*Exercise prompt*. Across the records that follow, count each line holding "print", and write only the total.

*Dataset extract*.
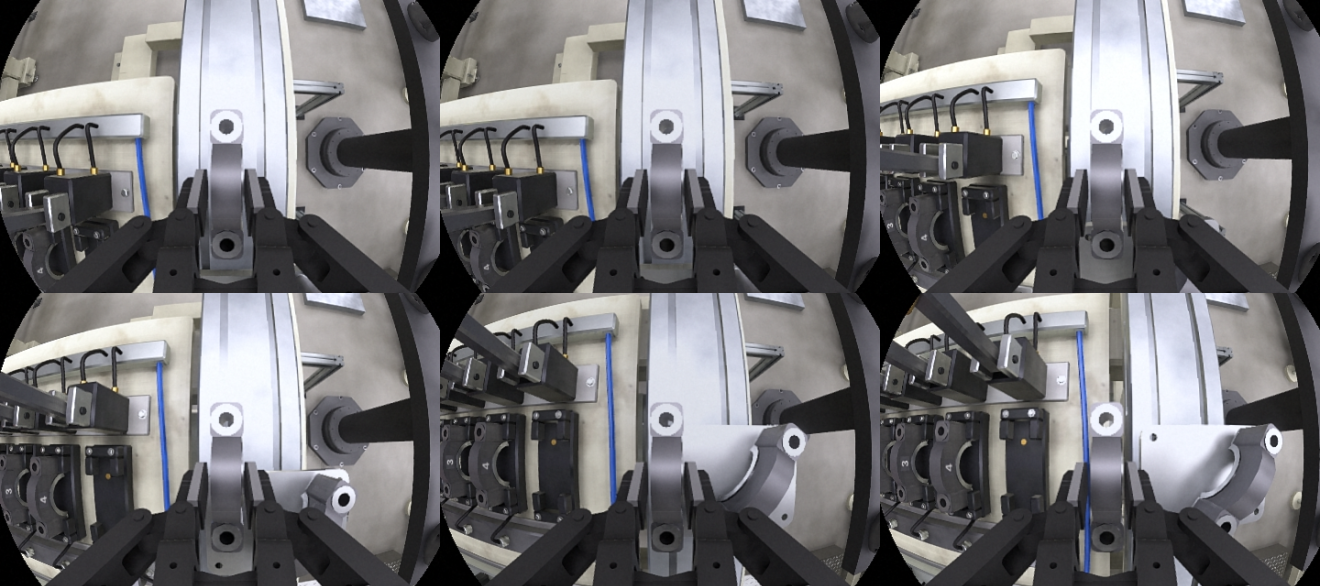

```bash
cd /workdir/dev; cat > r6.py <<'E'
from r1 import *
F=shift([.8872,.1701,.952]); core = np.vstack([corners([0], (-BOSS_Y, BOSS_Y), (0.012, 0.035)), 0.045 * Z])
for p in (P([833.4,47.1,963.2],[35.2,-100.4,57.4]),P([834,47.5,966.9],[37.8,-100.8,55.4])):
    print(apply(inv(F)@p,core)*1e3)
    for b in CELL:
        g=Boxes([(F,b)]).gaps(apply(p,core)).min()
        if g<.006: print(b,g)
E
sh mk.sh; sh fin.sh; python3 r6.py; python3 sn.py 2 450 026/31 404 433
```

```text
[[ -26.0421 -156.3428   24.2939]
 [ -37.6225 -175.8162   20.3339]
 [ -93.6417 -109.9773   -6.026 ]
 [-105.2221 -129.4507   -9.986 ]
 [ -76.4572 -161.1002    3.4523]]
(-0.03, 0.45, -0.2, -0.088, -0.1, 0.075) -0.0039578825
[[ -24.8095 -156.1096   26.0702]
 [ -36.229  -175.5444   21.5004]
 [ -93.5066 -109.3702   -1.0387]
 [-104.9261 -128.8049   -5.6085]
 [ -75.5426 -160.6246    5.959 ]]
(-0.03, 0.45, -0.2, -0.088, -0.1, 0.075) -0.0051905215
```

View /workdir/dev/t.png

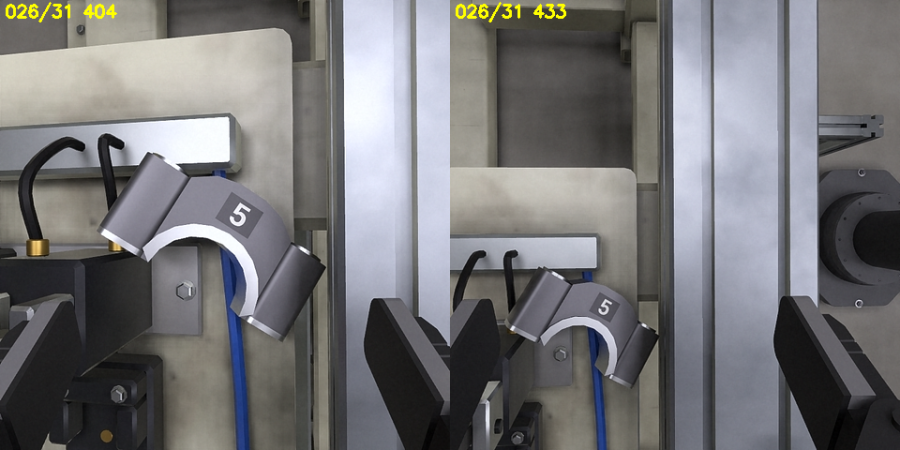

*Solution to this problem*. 2